Тихон Савельевич заводил лошадей никак не меньше часа. Он и ласкал их, и кричал на них, и бил их рукавицами по мордам, и подталкивал сзади, когда те упирались и не хотели идти по доскам в самолет. Со стороны это было очень смешно. Это очень смешно, если не видеть лошадиных глаз.

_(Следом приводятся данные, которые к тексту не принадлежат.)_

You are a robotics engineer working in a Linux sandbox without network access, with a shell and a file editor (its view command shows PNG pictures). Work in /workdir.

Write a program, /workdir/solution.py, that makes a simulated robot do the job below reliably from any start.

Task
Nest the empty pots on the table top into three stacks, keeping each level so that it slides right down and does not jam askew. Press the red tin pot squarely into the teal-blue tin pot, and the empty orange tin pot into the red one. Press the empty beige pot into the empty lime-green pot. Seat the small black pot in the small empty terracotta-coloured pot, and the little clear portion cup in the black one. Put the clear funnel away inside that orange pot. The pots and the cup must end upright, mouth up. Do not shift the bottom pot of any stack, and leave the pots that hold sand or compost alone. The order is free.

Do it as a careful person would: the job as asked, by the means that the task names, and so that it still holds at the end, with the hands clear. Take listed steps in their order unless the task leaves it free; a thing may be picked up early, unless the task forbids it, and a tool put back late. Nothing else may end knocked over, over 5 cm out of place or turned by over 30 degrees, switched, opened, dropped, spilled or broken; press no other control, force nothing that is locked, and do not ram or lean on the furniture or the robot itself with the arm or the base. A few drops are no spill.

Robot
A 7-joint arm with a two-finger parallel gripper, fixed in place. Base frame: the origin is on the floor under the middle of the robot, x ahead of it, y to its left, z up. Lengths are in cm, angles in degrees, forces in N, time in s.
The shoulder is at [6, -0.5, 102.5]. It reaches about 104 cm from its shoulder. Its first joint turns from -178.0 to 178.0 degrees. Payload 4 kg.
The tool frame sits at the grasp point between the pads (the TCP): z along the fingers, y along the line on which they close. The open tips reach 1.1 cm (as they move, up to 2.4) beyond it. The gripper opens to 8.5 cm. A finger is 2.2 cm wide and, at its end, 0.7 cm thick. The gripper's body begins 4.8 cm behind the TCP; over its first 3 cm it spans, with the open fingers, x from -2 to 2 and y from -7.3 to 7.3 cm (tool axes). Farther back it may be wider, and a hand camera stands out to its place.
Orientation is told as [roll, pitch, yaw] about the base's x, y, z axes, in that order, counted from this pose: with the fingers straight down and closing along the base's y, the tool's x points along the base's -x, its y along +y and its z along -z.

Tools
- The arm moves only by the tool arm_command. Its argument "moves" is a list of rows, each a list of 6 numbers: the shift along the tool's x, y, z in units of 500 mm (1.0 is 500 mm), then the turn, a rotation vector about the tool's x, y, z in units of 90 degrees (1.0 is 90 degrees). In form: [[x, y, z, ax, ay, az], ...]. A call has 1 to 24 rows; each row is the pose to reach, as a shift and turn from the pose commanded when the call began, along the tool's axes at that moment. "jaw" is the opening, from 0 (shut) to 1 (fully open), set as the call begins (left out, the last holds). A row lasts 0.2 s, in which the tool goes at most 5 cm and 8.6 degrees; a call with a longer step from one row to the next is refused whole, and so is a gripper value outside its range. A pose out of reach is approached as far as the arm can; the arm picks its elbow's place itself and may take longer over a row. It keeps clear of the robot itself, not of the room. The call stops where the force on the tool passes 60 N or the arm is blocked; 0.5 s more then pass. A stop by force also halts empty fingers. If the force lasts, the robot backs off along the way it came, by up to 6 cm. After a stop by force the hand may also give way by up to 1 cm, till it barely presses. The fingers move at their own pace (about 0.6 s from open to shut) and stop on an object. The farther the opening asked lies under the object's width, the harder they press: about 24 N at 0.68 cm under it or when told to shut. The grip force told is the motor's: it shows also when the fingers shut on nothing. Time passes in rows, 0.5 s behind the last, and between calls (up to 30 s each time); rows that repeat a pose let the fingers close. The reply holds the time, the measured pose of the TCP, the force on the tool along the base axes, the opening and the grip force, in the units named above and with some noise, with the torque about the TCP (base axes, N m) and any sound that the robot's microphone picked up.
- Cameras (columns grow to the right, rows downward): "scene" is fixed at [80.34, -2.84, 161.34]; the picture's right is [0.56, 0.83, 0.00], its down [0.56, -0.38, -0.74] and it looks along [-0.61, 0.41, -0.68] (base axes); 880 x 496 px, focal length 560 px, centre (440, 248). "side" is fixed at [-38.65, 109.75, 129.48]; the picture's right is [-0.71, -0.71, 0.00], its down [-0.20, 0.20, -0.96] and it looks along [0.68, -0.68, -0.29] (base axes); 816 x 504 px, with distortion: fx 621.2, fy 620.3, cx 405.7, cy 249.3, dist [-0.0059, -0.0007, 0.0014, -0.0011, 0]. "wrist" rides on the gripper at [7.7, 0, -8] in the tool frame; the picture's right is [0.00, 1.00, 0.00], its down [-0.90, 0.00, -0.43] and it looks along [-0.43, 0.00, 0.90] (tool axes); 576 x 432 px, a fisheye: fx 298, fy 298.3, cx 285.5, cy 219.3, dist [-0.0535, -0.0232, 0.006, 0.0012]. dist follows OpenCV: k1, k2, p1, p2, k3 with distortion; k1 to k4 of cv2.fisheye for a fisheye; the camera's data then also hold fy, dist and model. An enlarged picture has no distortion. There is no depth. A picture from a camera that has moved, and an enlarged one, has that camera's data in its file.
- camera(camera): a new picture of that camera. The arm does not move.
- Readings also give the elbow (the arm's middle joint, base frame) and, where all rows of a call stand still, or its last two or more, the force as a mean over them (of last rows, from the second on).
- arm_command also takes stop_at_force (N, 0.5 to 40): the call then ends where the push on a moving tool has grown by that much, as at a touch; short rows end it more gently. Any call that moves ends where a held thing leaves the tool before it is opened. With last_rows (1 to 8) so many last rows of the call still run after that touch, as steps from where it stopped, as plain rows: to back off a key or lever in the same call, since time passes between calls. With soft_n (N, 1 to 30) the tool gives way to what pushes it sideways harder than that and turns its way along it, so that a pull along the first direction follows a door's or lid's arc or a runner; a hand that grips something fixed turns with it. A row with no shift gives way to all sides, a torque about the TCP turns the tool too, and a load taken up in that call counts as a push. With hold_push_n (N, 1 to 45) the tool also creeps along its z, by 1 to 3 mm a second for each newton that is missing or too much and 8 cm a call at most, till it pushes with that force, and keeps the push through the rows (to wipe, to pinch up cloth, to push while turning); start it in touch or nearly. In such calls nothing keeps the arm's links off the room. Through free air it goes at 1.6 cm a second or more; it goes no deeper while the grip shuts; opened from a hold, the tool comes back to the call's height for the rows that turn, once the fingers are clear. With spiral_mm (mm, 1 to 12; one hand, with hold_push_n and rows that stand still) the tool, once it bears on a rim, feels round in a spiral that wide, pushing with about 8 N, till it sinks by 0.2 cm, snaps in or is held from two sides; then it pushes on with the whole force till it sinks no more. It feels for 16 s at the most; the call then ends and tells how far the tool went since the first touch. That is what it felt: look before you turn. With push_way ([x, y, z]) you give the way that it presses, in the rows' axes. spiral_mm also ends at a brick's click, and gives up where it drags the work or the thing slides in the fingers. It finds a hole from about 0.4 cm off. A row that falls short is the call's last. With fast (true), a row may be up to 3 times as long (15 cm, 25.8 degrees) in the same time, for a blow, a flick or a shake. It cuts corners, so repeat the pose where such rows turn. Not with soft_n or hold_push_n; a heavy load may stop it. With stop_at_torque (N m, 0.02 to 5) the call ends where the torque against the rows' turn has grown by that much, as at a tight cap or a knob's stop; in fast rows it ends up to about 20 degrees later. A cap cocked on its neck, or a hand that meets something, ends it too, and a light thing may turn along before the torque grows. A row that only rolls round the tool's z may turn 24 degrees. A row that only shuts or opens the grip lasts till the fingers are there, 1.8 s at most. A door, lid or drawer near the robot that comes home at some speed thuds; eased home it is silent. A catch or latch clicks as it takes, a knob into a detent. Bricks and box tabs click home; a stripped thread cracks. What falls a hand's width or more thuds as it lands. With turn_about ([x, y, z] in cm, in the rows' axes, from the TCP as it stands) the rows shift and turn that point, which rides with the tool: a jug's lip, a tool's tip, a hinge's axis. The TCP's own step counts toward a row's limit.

В них застыла такая смертная, невысказанная тоска, что Струмилин даже закурил, хотя еще в Москве перед вылетом дал себе зарок никогда не брать в рот папиросы.

— Не бейте, — попросил он Тихона Савельевича, когда тот в исступлении начал колотить кулаками по крупу самую последнюю лошадь — большую добрую кобылу с длинной гривой, — не надо ее бить, давайте мы ее по-хорошему заведем.

Струмилин достал из портфеля пачку сахару, открыл ее и стал кормить кобылу с ладони.

— Мы ее по-хорошему уговорим, — приговаривал Струмилин. — Давай, лошадка, не бойся, заходи к нам в гости. Мы же здесь летаем и совсем не боимся.

Струмилин долго уговаривал лошадь, но она так и не пошла за ним в самолет.

Володя Пьянков уже несколько раз поглядывал на горизонт, становившийся все синей и синей. Иногда проносился ветер — он шел длинными стрелами, и там, где он проходил, штопорился снег. Богачев понял его: Володя боялся, что погода сломается и придется сидеть здесь, вместо того чтобы вырваться на Уединение, отвезти злополучных лошадей, а там уже уйти с транспортных перевозок на обслуживание науки.

Богачев смотрел, как Струмилин бился с лошадью и кормил ее сахаром. Он долго наблюдал за Струмилиным, и чем дальше он наблюдал за ним, тем приятнее ему становился командир.

«Он очень добрый, — думал Богачев, — оттого и ворчит на нас. Ворчат только добрые люди. Злые молчаливы и улыбчивы».